The Equality Duty requires public authorities to have due regard to the need to eliminate discrimination, advance equality of opportunity and foster good relations. It supports good decision-making by ensuring that public authorities understand how different people will be affected by their activities, so that services are appropriate and accessible to all, and meet different people’s needs.

To assist public authorities in the better performance of the Equality Duty, the Government have today laid before Parliament for approval the Equality Act 2010 (Specific Duties) Regulations 2011. These regulations will promote the better performance of the Equality Duty by requiring those public authorities to publish:

equality objectives, at least every four years;

information to demonstrate their compliance with the Equality Duty, at least annually.

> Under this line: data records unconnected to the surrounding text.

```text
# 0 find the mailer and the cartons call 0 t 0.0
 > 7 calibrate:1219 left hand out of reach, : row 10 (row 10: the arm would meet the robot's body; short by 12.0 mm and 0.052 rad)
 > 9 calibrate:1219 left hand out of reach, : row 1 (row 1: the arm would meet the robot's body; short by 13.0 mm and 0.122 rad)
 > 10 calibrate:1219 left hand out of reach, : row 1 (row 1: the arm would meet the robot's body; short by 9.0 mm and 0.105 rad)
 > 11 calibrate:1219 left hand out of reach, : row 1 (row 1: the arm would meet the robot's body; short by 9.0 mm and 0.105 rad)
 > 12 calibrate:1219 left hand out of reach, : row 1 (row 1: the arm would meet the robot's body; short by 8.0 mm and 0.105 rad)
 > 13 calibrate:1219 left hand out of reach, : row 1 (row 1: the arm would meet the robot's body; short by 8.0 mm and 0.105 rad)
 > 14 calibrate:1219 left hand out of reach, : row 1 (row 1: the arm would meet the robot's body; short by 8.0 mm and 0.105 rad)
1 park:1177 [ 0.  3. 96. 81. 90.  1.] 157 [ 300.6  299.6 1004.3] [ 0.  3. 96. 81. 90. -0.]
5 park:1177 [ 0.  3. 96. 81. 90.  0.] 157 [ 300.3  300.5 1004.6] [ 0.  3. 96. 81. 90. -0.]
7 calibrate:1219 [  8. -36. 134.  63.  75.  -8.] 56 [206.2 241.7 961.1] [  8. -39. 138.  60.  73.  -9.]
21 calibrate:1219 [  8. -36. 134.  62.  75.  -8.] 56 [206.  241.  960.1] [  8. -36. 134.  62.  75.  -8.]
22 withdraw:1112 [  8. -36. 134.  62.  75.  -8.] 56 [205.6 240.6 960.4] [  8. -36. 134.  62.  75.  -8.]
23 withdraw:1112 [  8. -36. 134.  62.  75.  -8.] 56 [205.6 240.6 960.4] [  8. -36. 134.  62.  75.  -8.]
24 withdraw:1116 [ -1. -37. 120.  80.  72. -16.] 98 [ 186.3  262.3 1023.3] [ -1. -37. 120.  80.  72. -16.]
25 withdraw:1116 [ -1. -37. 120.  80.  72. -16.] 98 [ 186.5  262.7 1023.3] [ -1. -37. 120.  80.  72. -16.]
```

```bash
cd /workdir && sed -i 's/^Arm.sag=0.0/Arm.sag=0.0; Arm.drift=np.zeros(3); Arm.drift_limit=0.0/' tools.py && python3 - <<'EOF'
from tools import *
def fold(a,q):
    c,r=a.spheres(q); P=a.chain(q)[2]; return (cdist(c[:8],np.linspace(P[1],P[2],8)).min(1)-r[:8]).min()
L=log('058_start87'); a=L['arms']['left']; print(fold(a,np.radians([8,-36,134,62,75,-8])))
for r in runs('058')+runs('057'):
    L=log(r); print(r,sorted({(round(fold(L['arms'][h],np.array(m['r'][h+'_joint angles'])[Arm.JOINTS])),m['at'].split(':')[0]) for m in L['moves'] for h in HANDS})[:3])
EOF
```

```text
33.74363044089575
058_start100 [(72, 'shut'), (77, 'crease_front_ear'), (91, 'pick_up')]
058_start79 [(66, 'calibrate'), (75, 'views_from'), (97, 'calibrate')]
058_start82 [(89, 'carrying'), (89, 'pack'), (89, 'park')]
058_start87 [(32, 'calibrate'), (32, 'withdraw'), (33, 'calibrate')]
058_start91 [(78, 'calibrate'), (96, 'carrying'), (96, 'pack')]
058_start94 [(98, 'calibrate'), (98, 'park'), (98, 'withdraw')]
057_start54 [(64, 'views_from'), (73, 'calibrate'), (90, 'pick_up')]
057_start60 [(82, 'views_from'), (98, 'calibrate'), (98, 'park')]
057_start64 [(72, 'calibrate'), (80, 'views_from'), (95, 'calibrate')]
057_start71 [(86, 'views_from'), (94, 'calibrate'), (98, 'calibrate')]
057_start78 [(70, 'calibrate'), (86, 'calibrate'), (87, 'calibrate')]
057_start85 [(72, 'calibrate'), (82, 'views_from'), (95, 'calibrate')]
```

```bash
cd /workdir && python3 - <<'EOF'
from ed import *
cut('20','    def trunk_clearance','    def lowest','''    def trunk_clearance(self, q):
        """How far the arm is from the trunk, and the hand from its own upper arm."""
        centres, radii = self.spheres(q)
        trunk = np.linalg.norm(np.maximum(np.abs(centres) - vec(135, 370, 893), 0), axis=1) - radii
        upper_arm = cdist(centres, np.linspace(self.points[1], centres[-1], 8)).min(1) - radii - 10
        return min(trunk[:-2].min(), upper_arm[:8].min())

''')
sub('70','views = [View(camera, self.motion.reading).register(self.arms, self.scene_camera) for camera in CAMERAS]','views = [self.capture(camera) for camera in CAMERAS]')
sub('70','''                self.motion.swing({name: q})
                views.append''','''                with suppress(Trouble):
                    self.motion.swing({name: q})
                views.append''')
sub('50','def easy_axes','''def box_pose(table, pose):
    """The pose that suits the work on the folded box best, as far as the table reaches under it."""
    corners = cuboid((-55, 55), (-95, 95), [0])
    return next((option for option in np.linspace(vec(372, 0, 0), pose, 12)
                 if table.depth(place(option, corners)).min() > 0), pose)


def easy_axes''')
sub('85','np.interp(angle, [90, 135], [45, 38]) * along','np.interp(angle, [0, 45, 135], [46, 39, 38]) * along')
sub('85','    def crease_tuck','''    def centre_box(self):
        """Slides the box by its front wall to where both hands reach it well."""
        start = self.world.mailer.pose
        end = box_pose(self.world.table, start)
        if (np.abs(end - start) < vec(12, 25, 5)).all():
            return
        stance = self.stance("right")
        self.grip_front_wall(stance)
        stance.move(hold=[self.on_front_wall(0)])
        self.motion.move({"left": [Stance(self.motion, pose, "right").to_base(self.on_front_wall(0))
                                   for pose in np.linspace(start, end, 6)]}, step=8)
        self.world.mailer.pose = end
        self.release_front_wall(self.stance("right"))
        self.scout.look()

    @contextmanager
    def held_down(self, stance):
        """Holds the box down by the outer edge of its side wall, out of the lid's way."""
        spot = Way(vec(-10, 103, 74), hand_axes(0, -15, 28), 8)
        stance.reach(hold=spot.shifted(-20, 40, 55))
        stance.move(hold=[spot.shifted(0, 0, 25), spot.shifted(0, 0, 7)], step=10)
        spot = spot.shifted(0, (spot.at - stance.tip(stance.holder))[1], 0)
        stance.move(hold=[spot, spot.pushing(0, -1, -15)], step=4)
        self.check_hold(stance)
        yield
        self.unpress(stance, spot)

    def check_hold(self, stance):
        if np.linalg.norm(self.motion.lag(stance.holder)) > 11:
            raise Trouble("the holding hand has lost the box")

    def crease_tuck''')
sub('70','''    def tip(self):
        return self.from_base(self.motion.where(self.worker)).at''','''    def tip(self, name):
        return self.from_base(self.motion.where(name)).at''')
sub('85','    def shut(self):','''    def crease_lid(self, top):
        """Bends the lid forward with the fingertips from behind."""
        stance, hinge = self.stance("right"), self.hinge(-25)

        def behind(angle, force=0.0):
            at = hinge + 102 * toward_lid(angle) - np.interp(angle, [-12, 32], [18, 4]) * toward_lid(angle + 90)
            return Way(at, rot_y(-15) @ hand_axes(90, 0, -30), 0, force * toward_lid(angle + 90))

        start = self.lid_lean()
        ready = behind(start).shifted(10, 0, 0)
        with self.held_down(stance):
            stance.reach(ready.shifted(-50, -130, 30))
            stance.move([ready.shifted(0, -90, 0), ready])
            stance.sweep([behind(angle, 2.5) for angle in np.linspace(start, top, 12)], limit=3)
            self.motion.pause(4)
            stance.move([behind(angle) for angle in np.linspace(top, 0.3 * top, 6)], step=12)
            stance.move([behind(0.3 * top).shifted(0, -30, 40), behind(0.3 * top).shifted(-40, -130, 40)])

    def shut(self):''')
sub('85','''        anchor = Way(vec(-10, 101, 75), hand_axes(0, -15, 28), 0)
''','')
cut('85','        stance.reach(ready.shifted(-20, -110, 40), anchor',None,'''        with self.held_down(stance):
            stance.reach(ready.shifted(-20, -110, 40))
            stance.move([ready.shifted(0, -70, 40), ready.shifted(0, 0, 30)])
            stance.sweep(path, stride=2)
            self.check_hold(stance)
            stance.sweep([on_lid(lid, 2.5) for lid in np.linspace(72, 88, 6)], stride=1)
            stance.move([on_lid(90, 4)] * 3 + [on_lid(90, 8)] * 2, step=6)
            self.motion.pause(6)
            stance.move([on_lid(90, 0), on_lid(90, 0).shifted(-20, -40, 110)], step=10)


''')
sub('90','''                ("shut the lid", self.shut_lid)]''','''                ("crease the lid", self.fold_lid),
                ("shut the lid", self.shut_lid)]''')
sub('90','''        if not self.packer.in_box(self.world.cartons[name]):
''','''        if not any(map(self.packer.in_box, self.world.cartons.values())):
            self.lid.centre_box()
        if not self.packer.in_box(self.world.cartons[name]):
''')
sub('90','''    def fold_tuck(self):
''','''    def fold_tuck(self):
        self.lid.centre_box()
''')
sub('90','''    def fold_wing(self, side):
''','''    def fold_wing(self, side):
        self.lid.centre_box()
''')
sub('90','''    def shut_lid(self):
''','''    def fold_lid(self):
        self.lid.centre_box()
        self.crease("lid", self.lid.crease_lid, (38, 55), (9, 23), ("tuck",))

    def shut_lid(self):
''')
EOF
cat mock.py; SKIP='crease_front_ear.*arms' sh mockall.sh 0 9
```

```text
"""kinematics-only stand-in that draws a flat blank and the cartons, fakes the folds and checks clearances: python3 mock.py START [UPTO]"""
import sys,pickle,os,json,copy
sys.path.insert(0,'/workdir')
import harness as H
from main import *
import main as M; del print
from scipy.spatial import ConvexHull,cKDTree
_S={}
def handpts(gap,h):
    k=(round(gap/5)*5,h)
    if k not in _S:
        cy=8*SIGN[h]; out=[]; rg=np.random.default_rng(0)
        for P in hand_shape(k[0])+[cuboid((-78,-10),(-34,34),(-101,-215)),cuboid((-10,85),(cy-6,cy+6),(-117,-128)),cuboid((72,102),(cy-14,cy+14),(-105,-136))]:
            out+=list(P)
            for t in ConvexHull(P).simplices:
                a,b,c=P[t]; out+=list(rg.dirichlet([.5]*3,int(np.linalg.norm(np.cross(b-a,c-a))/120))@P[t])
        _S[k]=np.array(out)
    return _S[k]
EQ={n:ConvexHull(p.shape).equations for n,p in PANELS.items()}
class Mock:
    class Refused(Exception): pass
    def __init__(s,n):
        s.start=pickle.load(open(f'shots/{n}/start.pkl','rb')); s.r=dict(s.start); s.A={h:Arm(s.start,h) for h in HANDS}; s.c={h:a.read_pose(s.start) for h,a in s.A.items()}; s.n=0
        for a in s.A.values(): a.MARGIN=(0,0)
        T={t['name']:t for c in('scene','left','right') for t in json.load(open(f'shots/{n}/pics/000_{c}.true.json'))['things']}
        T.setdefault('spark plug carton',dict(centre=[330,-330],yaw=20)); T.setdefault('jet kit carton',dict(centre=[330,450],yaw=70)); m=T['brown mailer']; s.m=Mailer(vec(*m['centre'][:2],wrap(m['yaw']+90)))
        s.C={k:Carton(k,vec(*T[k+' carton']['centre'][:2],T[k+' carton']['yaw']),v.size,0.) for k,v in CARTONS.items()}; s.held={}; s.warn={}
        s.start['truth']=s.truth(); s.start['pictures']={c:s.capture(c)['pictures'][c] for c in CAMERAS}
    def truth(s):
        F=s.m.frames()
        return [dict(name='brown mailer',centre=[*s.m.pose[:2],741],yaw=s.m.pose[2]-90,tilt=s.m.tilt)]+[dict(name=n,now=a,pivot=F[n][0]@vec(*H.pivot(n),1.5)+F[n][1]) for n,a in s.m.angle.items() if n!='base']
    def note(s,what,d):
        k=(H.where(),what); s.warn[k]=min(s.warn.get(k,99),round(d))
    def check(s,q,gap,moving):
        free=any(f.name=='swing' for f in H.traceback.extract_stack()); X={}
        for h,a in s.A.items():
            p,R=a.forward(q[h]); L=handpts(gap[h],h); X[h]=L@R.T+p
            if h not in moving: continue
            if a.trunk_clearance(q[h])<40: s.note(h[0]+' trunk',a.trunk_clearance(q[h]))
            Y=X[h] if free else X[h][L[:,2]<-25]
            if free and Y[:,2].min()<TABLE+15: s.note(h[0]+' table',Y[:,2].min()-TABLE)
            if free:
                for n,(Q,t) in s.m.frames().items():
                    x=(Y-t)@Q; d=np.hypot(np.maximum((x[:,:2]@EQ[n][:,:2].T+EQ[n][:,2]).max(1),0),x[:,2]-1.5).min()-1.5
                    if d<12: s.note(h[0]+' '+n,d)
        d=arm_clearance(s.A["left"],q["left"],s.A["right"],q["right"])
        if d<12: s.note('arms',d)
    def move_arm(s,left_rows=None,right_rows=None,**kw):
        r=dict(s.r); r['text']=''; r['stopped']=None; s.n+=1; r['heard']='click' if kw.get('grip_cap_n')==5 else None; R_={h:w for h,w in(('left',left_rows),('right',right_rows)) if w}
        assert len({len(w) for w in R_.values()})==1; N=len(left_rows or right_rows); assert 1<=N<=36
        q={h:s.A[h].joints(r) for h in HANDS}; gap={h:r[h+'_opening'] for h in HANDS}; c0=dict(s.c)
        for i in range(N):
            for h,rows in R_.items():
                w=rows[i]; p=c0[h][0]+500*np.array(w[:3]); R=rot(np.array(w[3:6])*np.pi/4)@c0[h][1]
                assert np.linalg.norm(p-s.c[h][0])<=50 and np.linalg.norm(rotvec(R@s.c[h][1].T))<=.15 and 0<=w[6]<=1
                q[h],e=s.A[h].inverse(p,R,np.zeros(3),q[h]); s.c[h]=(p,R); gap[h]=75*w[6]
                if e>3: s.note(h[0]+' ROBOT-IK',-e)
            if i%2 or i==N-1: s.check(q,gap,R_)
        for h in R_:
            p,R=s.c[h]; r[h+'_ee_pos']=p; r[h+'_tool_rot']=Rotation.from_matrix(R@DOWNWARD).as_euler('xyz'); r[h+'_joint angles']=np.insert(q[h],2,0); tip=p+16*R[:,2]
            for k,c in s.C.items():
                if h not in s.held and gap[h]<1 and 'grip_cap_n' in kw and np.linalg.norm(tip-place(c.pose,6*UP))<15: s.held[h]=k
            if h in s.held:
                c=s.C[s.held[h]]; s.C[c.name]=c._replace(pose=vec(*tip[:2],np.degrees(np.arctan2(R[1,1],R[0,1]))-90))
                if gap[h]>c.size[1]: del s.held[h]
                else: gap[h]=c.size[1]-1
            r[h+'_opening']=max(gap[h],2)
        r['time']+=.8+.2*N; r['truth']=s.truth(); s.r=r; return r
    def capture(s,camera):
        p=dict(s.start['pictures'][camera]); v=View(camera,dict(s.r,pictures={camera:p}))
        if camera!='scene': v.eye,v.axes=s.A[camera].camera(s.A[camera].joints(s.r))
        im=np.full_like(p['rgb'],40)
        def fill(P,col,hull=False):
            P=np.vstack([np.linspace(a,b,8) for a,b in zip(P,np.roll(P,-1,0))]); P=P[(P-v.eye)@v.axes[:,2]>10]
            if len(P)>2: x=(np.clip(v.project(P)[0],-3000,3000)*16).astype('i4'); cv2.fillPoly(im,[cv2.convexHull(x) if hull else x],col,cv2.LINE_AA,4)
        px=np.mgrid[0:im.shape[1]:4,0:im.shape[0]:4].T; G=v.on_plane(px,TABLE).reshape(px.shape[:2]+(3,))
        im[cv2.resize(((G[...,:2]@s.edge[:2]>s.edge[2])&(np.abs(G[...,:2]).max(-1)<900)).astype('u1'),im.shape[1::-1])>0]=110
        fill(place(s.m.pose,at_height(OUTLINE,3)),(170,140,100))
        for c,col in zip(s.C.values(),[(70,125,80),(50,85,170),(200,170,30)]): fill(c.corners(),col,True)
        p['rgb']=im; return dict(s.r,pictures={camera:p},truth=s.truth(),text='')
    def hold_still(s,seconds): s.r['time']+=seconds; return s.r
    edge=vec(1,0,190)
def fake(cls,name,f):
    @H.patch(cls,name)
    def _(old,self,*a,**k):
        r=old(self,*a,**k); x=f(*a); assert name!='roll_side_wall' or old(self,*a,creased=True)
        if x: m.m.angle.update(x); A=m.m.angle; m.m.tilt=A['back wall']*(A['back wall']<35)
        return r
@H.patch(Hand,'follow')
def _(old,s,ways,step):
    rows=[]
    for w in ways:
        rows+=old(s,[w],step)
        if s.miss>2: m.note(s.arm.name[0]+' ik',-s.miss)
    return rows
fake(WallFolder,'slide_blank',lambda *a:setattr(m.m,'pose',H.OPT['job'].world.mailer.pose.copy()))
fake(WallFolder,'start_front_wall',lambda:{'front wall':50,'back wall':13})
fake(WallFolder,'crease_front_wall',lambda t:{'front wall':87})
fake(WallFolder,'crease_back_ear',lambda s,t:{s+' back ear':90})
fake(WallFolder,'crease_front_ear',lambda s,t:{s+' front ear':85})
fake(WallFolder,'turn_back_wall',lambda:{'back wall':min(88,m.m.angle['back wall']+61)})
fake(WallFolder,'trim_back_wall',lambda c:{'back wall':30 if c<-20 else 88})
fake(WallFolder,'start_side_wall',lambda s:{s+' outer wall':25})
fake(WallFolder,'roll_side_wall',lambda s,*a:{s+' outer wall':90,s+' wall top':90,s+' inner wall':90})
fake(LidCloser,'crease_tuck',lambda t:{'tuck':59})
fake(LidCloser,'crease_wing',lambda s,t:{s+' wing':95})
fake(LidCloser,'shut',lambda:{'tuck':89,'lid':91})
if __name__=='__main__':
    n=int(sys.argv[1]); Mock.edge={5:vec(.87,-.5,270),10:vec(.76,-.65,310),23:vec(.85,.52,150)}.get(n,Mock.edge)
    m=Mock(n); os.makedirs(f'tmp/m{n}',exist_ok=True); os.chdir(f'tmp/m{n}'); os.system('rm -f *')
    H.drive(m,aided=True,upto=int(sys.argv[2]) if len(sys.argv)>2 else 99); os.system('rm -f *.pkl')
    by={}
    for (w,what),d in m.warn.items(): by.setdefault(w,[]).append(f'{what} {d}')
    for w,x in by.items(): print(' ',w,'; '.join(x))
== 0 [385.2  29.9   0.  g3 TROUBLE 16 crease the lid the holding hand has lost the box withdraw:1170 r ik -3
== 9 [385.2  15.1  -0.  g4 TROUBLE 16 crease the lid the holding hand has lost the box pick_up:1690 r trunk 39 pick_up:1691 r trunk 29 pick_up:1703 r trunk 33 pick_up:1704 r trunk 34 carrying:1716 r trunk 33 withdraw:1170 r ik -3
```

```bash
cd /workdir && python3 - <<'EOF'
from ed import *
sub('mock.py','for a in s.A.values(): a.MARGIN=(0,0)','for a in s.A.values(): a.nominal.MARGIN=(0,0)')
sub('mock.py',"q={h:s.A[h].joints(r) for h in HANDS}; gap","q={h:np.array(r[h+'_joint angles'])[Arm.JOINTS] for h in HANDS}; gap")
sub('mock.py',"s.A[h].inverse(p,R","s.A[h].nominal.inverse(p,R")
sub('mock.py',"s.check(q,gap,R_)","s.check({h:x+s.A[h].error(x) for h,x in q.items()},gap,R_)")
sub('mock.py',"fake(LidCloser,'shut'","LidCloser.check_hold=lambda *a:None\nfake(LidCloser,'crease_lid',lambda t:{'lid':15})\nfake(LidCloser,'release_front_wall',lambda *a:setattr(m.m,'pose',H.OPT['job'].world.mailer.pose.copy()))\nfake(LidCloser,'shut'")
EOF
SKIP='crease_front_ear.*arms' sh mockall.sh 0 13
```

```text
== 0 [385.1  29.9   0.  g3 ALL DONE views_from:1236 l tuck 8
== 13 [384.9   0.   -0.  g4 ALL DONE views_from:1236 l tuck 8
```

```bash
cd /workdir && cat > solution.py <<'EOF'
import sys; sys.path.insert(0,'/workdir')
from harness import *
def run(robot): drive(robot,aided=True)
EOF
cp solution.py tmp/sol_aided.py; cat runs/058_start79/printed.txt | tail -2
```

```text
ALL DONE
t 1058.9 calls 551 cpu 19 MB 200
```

The latter will need to include, in particular, information relating to their employees (for authorities with 150 or more staff) and others affected by their policies and practices, such as service users.

The publication of this information will ensure that public authorities are transparent about their performance on equality. This transparency will drive the better performance of the Equality Duty without burdening public authorities with unnecessary bureaucratic processes, or the production of superfluous documents. Public authorities will have flexibility in deciding what information to publish, and will be held to account by the people they serve.

With the exception of schools, public authorities will be required to publish relevant information demonstrating their compliance by 31 January 2012, and their first equality objectives by 6 April 2012. Schools will be required to publish both their information and their equality objectives by 6 April 2012.

The Government will work closely with the Equality and Human Rights Commission to ensure that clear non-statutory guidance is available to public authorities to help them to comply with these regulations.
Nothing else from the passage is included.